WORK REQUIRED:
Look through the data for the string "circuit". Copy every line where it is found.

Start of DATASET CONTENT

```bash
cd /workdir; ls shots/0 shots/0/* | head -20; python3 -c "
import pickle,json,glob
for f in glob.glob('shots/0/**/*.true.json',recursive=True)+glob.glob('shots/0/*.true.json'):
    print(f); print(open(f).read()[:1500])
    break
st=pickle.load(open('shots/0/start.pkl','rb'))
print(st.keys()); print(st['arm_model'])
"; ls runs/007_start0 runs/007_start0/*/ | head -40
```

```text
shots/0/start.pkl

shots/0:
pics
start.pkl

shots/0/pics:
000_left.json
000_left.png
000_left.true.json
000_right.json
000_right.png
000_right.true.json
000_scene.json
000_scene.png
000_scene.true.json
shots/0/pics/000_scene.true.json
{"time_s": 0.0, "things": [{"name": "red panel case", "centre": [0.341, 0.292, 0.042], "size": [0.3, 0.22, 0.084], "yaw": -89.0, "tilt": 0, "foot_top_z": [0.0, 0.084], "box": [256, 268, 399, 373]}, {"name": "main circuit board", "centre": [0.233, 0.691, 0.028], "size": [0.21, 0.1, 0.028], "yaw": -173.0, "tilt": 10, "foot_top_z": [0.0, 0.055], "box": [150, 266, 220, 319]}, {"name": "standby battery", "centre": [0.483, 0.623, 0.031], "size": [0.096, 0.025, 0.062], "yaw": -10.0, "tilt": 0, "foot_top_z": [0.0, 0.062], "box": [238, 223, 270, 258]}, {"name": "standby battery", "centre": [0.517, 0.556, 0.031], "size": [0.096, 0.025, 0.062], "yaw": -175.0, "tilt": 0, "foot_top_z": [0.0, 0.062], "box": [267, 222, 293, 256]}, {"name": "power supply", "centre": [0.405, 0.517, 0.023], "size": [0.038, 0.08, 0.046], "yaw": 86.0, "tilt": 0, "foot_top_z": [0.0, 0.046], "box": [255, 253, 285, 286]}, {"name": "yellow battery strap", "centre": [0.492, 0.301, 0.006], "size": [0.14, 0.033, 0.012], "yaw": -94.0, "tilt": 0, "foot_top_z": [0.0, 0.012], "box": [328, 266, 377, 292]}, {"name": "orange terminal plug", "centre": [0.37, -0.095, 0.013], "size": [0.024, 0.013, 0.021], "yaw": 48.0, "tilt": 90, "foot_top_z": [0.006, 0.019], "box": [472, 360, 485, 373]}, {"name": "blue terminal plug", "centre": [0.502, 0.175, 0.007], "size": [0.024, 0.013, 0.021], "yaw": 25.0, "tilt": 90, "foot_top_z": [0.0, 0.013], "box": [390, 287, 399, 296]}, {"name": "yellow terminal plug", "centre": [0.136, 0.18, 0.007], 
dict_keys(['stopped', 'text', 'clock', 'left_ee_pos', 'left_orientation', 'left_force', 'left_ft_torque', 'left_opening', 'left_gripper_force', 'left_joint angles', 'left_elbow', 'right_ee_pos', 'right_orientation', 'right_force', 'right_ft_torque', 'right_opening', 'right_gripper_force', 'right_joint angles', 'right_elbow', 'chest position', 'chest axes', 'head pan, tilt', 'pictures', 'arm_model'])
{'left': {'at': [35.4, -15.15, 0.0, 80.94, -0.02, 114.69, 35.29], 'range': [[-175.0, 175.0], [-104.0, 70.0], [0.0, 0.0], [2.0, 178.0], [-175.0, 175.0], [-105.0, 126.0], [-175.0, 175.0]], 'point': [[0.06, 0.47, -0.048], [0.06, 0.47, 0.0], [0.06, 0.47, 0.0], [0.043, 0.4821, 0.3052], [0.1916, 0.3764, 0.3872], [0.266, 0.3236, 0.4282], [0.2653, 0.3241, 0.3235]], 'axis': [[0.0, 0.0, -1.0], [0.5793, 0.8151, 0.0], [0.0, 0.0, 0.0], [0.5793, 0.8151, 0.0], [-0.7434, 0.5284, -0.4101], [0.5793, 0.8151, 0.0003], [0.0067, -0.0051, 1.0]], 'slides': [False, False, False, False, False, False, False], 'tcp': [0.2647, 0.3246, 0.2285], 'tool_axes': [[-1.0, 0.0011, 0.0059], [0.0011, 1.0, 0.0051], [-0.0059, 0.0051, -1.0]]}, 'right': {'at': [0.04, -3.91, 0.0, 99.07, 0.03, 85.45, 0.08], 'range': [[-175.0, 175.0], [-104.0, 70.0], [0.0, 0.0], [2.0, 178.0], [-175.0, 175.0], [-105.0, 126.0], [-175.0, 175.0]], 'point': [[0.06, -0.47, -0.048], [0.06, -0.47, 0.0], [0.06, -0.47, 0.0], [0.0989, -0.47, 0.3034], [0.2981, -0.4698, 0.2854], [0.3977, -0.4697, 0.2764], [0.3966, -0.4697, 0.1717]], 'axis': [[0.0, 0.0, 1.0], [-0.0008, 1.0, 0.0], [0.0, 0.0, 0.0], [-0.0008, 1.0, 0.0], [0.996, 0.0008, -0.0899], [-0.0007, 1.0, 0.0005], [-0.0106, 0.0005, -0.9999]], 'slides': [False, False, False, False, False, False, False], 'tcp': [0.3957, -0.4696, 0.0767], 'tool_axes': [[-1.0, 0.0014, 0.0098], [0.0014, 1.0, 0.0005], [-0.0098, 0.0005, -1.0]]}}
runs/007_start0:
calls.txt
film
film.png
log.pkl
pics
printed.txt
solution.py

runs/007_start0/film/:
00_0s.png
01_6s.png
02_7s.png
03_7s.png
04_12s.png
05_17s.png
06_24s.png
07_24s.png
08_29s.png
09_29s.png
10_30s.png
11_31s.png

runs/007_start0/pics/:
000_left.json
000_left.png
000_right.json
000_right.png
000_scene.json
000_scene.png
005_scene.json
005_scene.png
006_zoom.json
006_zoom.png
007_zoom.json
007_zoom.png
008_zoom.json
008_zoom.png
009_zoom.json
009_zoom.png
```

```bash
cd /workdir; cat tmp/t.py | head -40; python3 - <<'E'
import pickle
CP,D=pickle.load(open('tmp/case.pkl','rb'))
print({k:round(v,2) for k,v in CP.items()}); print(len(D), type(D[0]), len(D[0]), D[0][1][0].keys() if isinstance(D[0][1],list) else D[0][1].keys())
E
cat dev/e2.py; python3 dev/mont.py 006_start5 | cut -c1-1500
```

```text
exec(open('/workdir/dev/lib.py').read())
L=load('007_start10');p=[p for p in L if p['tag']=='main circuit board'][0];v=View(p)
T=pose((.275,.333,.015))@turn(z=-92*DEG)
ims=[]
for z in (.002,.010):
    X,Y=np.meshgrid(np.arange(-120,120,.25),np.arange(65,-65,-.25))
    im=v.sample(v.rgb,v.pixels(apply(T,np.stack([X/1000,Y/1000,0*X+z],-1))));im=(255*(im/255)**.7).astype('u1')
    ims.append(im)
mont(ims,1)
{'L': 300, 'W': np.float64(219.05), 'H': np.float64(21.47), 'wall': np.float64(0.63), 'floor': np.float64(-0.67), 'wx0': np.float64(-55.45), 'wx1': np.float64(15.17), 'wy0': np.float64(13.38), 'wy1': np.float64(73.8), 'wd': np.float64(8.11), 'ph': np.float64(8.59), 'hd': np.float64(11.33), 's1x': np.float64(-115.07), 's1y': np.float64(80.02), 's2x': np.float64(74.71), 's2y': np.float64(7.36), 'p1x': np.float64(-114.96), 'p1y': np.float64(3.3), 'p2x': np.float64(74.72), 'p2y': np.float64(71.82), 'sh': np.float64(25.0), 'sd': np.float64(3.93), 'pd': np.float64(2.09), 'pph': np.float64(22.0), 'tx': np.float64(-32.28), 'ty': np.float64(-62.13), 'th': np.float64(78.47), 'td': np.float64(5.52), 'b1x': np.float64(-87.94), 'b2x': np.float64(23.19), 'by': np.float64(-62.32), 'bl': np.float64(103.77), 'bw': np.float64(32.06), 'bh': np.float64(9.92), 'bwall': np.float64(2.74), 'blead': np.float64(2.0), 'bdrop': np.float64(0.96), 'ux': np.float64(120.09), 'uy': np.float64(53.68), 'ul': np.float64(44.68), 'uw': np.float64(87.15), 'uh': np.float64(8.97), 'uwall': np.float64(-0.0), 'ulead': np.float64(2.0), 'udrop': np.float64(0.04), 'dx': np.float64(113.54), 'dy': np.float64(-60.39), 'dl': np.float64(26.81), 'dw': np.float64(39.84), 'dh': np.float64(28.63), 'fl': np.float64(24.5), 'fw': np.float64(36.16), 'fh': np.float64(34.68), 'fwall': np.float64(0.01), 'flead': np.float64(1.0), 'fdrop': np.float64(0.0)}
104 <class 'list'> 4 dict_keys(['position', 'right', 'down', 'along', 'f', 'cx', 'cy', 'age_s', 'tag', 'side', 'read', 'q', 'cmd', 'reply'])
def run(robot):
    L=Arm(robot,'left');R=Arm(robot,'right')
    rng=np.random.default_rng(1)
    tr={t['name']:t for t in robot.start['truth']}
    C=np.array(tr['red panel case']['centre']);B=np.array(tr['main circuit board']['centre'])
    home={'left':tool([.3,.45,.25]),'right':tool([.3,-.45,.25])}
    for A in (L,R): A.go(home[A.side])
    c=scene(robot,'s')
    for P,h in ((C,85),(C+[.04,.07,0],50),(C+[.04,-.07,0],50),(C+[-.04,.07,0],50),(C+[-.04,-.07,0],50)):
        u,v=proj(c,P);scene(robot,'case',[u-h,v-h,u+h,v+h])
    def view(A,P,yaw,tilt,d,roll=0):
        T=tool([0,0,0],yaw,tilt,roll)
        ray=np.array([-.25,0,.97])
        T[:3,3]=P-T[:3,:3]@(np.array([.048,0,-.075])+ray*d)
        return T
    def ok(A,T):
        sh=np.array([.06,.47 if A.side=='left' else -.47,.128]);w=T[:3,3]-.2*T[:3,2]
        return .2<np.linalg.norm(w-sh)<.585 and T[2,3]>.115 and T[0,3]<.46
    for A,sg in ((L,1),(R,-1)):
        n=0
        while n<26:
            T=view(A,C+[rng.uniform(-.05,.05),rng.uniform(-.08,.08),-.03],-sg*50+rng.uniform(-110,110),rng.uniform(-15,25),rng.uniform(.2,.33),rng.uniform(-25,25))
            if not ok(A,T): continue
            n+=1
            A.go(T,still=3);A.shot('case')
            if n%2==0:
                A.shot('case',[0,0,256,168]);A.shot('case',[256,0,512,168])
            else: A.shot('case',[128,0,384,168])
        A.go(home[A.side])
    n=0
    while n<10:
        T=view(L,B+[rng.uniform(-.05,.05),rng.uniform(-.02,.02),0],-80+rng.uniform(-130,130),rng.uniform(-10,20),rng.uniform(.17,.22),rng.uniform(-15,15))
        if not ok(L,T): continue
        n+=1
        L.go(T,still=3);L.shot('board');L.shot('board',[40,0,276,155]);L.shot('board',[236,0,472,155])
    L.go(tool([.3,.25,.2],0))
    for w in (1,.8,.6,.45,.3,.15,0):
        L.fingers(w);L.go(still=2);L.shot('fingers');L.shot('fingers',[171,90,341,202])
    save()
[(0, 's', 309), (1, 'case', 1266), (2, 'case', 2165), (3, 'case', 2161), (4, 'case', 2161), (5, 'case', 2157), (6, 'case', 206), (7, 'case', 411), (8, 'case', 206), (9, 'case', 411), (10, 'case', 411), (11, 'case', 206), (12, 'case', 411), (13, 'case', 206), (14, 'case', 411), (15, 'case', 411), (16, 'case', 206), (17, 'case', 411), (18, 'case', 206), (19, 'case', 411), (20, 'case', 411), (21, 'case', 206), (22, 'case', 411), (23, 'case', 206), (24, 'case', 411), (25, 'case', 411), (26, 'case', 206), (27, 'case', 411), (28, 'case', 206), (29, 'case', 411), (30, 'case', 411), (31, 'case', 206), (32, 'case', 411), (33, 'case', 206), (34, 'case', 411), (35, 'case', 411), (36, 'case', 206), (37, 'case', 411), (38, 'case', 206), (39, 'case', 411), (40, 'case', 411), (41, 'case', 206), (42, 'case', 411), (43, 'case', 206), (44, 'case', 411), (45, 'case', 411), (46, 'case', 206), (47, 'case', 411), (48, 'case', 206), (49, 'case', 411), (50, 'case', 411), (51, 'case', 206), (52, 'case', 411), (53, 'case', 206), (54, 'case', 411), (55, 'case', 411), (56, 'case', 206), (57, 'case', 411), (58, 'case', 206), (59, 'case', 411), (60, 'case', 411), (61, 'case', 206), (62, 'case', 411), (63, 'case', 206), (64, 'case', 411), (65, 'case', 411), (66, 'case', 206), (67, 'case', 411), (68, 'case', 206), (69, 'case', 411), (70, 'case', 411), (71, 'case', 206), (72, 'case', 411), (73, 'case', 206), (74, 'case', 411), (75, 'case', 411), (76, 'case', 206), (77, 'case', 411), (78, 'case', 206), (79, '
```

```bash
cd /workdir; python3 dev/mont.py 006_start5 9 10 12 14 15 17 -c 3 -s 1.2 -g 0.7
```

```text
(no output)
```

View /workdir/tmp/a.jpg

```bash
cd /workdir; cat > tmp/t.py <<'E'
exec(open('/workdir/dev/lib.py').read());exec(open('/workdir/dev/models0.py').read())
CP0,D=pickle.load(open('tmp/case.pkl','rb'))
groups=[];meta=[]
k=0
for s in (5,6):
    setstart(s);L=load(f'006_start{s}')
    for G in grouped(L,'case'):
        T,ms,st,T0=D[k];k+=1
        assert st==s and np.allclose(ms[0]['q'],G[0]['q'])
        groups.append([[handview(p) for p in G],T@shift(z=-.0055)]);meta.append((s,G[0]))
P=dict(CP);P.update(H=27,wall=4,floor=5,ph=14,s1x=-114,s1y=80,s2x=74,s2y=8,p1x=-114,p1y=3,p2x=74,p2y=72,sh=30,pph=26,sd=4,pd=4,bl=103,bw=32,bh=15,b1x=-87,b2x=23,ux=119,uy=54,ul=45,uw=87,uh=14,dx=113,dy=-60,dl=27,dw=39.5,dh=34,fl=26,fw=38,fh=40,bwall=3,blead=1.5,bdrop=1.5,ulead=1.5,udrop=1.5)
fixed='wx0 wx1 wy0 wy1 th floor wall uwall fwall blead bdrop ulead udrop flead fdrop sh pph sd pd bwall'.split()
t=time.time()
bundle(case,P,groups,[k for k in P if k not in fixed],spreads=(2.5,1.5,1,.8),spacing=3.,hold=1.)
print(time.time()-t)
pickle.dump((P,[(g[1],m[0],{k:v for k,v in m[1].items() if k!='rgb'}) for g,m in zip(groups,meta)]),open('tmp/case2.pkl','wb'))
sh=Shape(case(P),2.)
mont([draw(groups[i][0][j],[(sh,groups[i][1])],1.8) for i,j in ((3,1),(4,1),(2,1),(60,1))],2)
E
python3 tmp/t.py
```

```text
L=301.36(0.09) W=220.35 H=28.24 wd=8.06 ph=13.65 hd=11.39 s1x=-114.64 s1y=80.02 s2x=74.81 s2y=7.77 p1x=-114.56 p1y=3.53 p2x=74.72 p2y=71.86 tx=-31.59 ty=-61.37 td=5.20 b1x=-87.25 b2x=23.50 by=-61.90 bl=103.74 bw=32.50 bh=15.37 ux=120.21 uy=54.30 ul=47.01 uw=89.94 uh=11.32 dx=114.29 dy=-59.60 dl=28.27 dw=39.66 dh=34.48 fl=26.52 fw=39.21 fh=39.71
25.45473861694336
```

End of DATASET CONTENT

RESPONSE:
{"time_s": 0.0, "things": [{"name": "red panel case", "centre": [0.341, 0.292, 0.042], "size": [0.3, 0.22, 0.084], "yaw": -89.0, "tilt": 0, "foot_top_z": [0.0, 0.084], "box": [256, 268, 399, 373]}, {"name": "main circuit board", "centre": [0.233, 0.691, 0.028], "size": [0.21, 0.1, 0.028], "yaw": -173.0, "tilt": 10, "foot_top_z": [0.0, 0.055], "box": [150, 266, 220, 319]}, {"name": "standby battery", "centre": [0.483, 0.623, 0.031], "size": [0.096, 0.025, 0.062], "yaw": -10.0, "tilt": 0, "foot_top_z": [0.0, 0.062], "box": [238, 223, 270, 258]}, {"name": "standby battery", "centre": [0.517, 0.556, 0.031], "size": [0.096, 0.025, 0.062], "yaw": -175.0, "tilt": 0, "foot_top_z": [0.0, 0.062], "box": [267, 222, 293, 256]}, {"name": "power supply", "centre": [0.405, 0.517, 0.023], "size": [0.038, 0.08, 0.046], "yaw": 86.0, "tilt": 0, "foot_top_z": [0.0, 0.046], "box": [255, 253, 285, 286]}, {"name": "yellow battery strap", "centre": [0.492, 0.301, 0.006], "size": [0.14, 0.033, 0.012], "yaw": -94.0, "tilt": 0, "foot_top_z": [0.0, 0.012], "box": [328, 266, 377, 292]}, {"name": "orange terminal plug", "centre": [0.37, -0.095, 0.013], "size": [0.024, 0.013, 0.021], "yaw": 48.0, "tilt": 90, "foot_top_z": [0.006, 0.019], "box": [472, 360, 485, 373]}, {"name": "blue terminal plug", "centre": [0.502, 0.175, 0.007], "size": [0.024, 0.013, 0.021], "yaw": 25.0, "tilt": 90, "foot_top_z": [0.0, 0.013], "box": [390, 287, 399, 296]}, {"name": "yellow terminal plug", "centre": [0.136, 0.18, 0.007], 
L=load('007_start10');p=[p for p in L if p['tag']=='main circuit board'][0];v=View(p)
    C=np.array(tr['red panel case']['centre']);B=np.array(tr['main circuit board']['centre'])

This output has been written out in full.